The effect of oil resource extraction on the environment of the Niger Delta has been very glaring in terms of its negative effect on the region. Eteng (1997:4) stated that oil exploitation and exploration has over the last four decades impacted disastrously on the socio-physical environment of the Niger Delta oil-bearing communities.
This has greatly threatened the subsistent peasant economy and the environment, hence the entire livelihood and basic survival of the people. Suffices it to note here that, while oil extraction has caused negative socio-economic and environmental problems in the Niger-Delta, the Nigerian state has benefited immensely from petroleum since it was discovered in commercial quantities in 1956.
The Central Bank of Nigeria 1981 annual report is illustrative; Oil which was first discovered in 1956 and exported in 1958 accounted for more than 90% of Nigerian exports by value and about 80% of government revenue as at December 31, 1984.
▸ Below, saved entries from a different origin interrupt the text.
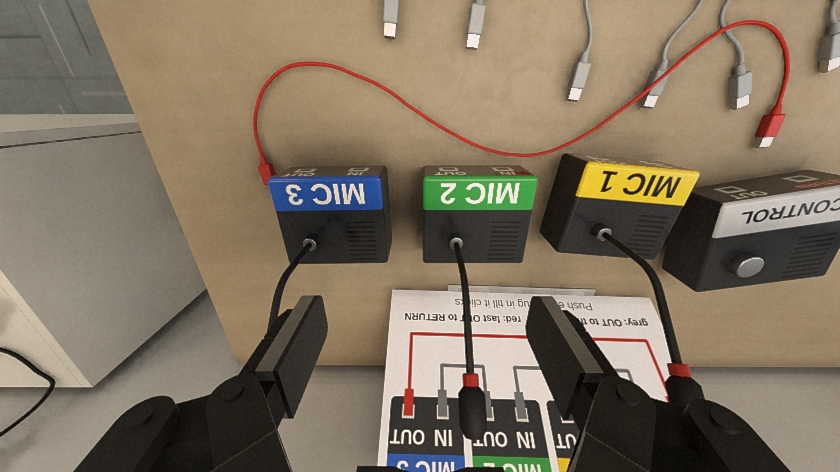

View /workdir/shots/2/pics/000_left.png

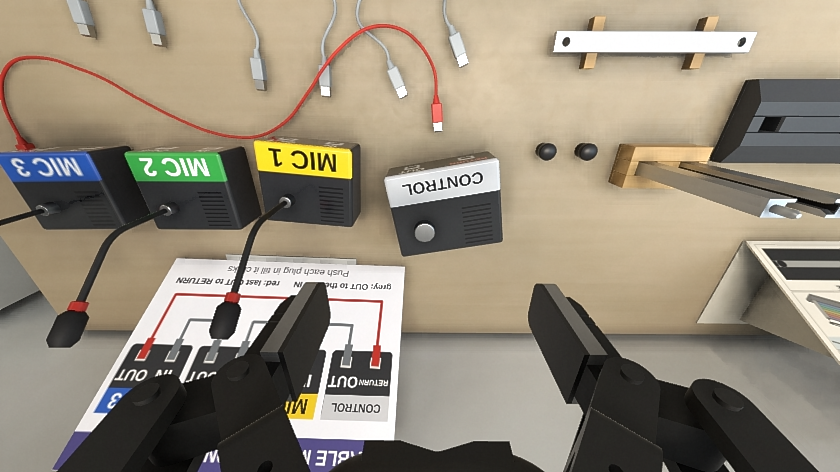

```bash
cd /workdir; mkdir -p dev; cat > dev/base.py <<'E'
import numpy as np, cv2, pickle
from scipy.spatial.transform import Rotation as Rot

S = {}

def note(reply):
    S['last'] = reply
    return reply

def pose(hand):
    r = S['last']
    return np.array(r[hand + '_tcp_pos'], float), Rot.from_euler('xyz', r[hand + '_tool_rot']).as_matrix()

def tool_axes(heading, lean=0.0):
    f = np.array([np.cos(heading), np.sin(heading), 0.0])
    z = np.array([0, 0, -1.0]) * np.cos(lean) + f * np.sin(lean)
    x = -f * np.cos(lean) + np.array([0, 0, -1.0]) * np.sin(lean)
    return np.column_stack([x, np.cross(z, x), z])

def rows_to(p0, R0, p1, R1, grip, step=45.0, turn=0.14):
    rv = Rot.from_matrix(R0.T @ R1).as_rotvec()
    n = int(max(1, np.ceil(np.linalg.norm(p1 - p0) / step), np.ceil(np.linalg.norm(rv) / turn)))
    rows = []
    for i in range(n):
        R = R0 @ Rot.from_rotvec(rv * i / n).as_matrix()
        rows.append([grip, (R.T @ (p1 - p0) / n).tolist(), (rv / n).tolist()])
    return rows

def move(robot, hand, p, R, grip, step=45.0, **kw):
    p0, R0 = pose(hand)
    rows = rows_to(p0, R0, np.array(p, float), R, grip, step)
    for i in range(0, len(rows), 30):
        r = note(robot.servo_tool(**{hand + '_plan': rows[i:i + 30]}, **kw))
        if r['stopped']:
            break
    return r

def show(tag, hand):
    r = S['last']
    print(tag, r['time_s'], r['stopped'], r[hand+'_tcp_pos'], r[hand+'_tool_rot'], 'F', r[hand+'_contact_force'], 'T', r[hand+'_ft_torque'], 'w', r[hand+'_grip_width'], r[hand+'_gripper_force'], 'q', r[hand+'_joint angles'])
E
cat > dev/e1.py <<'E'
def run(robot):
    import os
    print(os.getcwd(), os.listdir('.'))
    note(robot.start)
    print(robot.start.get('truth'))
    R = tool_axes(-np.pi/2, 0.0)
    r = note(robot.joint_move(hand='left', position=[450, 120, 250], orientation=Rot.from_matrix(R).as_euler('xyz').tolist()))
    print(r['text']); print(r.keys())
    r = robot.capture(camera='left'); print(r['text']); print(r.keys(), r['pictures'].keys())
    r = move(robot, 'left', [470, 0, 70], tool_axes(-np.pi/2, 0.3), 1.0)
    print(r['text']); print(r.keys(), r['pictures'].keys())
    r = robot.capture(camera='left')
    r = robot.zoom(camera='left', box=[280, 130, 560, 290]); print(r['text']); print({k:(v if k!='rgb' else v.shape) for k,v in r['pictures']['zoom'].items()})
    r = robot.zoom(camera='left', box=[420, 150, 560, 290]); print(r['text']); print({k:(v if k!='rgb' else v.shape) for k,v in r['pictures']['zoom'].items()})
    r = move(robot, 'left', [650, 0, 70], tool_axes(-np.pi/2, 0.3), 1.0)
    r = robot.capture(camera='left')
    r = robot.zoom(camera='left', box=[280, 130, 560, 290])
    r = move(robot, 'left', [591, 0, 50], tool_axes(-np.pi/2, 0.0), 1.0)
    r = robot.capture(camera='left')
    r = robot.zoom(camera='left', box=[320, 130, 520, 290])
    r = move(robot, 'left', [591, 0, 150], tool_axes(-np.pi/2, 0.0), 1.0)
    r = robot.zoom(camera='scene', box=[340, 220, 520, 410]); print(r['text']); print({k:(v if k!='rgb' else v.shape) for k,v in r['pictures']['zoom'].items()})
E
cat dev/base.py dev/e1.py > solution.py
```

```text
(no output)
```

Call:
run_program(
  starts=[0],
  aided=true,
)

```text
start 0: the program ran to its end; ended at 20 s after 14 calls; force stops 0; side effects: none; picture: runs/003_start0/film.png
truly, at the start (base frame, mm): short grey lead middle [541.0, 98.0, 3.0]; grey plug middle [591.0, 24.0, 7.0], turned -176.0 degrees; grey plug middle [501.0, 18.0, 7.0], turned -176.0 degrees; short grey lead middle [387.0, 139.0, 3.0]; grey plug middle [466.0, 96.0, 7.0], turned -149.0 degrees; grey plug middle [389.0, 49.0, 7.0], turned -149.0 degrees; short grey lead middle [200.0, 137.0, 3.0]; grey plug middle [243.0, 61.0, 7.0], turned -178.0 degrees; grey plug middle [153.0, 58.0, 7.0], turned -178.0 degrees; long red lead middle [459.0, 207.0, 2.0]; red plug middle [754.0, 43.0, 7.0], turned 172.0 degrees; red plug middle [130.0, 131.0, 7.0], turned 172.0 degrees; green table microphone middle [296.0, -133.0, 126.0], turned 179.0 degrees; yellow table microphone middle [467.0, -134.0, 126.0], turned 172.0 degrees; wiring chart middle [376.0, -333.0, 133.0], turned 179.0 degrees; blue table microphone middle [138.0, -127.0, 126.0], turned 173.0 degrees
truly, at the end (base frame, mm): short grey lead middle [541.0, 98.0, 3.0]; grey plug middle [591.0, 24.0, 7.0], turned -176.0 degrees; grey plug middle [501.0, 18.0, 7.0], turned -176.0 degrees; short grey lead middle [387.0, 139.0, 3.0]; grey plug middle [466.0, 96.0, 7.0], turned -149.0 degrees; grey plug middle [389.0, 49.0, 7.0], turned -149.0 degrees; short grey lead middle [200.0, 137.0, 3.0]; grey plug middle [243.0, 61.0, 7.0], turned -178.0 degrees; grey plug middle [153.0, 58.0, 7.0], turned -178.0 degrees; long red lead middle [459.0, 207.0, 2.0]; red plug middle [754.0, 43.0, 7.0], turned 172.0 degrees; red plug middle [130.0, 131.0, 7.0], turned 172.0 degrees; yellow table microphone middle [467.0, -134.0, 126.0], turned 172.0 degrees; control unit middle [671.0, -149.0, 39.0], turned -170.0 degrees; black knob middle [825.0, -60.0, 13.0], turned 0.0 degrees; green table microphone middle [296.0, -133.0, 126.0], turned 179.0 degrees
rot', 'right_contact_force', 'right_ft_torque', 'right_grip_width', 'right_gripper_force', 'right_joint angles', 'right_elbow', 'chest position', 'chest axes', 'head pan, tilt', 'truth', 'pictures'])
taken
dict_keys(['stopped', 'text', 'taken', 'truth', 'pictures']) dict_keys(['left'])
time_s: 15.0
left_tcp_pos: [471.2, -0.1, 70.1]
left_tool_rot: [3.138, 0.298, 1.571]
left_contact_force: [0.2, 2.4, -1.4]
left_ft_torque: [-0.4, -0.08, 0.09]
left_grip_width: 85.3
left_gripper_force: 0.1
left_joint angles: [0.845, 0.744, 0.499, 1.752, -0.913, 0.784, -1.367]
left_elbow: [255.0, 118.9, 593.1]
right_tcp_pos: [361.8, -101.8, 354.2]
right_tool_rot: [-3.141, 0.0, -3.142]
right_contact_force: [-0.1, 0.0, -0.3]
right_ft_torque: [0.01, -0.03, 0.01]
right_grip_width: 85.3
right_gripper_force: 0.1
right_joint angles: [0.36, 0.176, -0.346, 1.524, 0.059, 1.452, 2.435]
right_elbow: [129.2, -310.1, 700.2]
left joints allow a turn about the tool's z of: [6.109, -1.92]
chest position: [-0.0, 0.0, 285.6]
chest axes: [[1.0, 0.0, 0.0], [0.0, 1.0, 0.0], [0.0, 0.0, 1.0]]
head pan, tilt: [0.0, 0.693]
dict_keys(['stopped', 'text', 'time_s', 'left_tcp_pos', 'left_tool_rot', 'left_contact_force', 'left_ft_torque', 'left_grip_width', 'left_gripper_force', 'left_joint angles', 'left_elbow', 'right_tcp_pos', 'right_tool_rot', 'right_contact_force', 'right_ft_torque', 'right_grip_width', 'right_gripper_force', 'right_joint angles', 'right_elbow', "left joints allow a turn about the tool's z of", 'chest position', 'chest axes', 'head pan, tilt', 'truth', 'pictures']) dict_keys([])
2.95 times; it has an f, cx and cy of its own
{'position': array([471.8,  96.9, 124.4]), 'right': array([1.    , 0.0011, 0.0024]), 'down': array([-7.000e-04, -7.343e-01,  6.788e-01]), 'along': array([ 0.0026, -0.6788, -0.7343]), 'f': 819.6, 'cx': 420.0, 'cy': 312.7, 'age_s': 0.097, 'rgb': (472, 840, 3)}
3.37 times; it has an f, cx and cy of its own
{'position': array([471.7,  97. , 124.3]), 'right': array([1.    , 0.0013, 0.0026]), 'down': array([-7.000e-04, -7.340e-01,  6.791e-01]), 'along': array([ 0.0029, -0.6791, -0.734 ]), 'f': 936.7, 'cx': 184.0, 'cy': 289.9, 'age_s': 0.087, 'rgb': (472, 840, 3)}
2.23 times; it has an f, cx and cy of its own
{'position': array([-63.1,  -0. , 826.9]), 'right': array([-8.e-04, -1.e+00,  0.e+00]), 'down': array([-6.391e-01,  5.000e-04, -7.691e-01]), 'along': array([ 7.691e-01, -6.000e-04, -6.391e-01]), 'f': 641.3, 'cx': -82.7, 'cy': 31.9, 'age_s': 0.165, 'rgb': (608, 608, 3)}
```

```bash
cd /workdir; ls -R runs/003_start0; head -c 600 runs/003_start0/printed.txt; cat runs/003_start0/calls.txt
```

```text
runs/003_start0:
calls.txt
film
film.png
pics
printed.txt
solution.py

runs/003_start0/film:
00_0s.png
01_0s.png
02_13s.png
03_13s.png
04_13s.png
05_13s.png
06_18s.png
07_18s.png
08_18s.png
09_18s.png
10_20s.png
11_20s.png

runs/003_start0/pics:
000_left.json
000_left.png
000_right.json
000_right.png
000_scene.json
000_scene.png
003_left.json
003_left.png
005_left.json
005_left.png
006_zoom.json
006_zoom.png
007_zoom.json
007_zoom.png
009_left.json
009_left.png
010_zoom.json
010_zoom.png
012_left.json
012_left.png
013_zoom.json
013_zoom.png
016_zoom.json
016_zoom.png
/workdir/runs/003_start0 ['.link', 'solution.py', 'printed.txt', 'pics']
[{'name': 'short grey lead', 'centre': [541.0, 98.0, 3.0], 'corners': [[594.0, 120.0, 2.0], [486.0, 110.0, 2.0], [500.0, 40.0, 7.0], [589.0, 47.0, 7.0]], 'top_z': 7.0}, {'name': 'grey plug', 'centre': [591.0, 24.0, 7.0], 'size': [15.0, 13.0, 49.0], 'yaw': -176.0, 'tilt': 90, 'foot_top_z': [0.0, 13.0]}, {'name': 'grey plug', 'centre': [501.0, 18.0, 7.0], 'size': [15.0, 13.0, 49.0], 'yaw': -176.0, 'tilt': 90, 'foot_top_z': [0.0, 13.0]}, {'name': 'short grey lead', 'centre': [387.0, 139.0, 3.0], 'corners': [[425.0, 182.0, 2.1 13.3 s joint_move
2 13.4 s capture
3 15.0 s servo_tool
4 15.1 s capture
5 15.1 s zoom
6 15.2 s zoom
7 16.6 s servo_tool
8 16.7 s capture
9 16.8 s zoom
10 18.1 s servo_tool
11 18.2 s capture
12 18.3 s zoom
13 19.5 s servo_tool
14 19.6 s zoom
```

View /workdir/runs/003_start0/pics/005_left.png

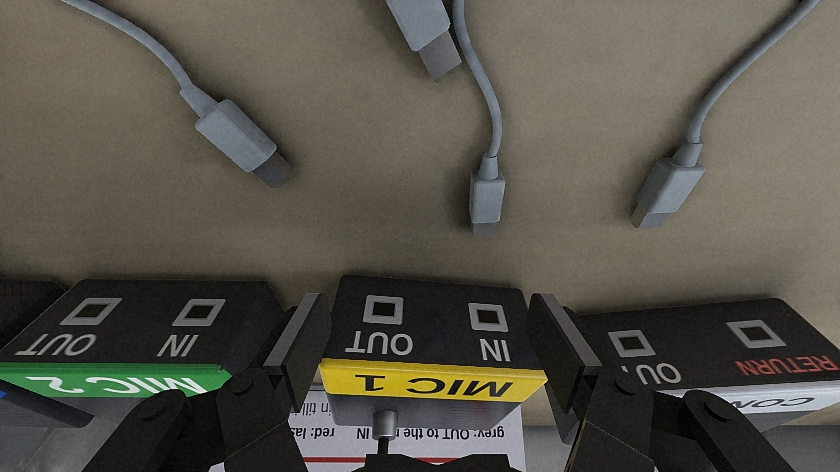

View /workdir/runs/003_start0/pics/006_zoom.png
The overall contribution of the oil sector to the national economy also grew from an insignificant 0.1% in 1959 to 87% in 1976….(Eteng 1997,4).
The report states further there is no doubt that the Nigerian oil industry has affected the country in a variety of ways. On one hand, it has fashioned out a remarkable economic landscape for the nation.
On the negative side however, Petroleum exploration and production have had adverse effects on fishing and farming, which are the traditional means of livelihood of the people of the oil producing communities in the Niger Delta. If the oil industry is considered in view of its enormous contribution to foreign exchange earnings, it has achieved remarkable success.
If on the other hand, its negative impact on the socio-economic life and the environment of the immediate oil bearing local communities is considered, it has left a balance sheet of ecological and socio-physical disaster.